In 1975, Carlos Mensa created a series of small-format works using a complex mixed technique, incorporating his use of collage/assembly into the pictorial material and taking advantage of an extraordinary wealth of glazes and transparencies. With the La Stravaganza series, he brought the symbolisation of his painting to the highest level of sophistication.
In April 1975 at the Sala Pelaires in Palma de Mallorca, Carlos Mensa presented a special exhibition: the first 50 small-format works of a series that he would continue to create over a period of three years, the largest of which was 27 x 25 cm, executed in a mixed material approach with an extraordinary wealth of glaze and transparencies.
The materials employed relate these works to the collage of Une semaine de bonté (1933) by Max Ernst, due not only to the approach taken, but also to that particular 19th-century atmosphere in which curtains, erotic lewdness and mechanical ingenuity abound. With the La Stravaganza series, Mensa would raise the symbolic charge of his earlier and newer painting to its highest level of sophistication.

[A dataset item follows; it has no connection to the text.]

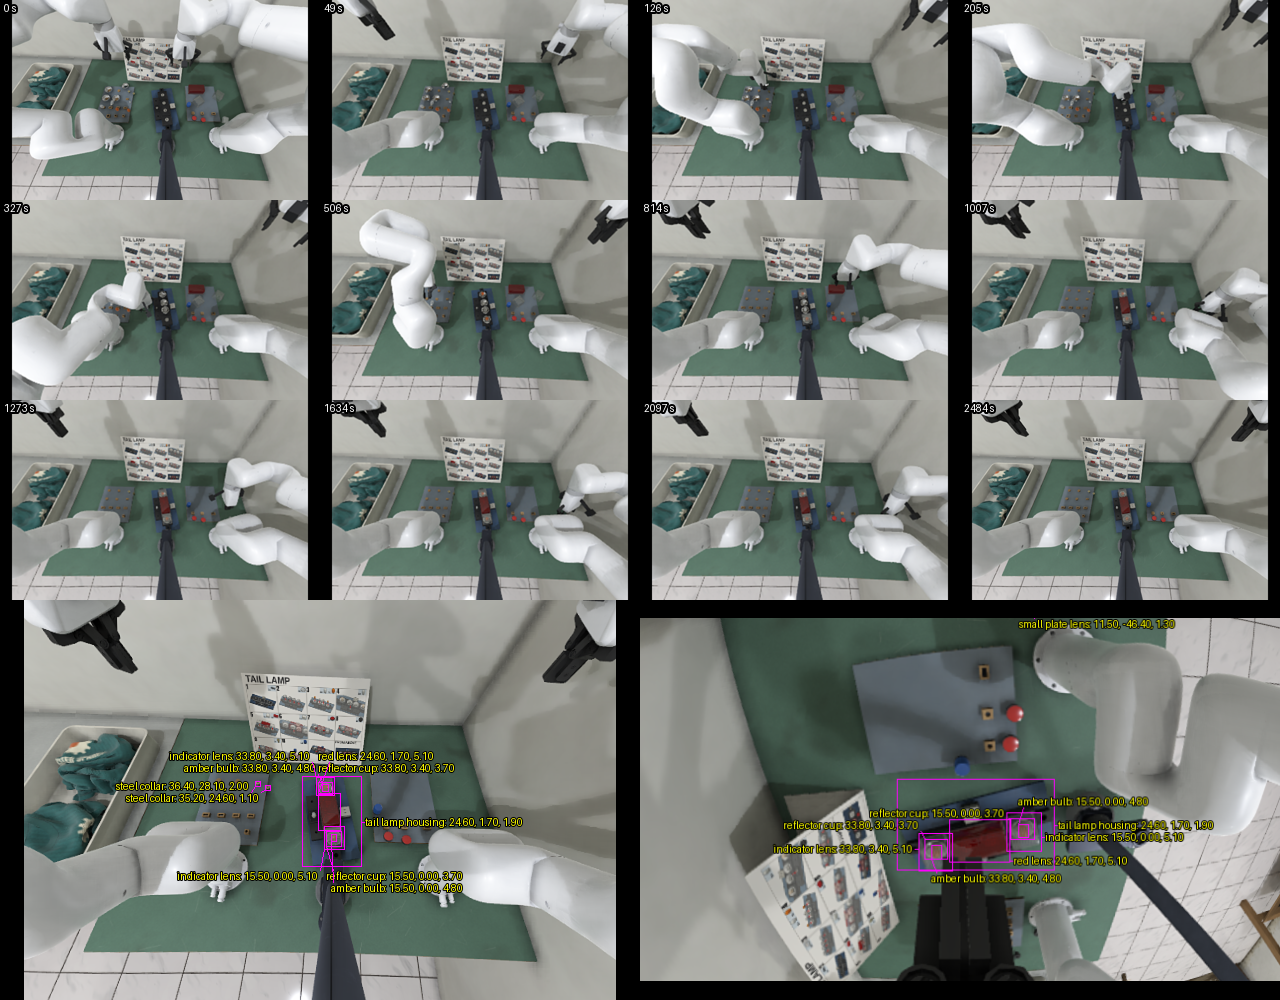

"Mechanical, orthopaedic, charged with gas like balloons, with broken-egg heads in and Calderón de la Barca recited in the empty space (…) Mensa’s paintings were a little larger than a multiplication table and were lined up like sacrilegious icons (…) Each admirer of his painting could enter the places prepared by him: alcoves, railway stations, clinics for blind dolls, hermitages where children of the Spanish Civil War were isolated and gagged and sacristies used for storing lightning rods".
(…) "Mensa could be Maupassant and Fantomas at the same time, a precise and realist narrator (…) A master of mystification, but also an instrument of precision (…) A riddle-maker (…) Unlike the surrealist painters of the Parisian School, his pictorial qualities transcended achievements, mechanisms, caprices and conjurer’s tricks".
(...) "A painter capable of entering the dreams of his contemporaries just like going to the cinema and watching a historical film: the tragedy of Mayerling (…) His impressions are the survivors of public and private daily shipwrecks, from the first chapter of history to the one that started tomorrow".
(…) "The assumptions in a painting such as his are infinite and would lead us into attics where magical instruments are kept to confuse us even more".
(…) "His atrocities, his parodies, his sarcasms and his rebellions can be cruel, sacrilegious, comical and symbolic (…) The first step in the creation of a painting is choosing the subject. I choose five or six subjects from a volume of five hundred pages. My choice is due in part to that margin of chance that always exists in the creation of a work, but it is also tied to the symbols and figuration which from a true type of language is made (…) The only source has been French Illustration from 1890 until the beginning of the century".
(…) "Every time I succeed in getting my friend Carlos to talk about his paintings, I have the scruple of having pushed him into an impure act. An abuse, a violation! Pushed is perhaps too aggressive of a term for an external immobility such as his (…) I know no silence more prolific that his’".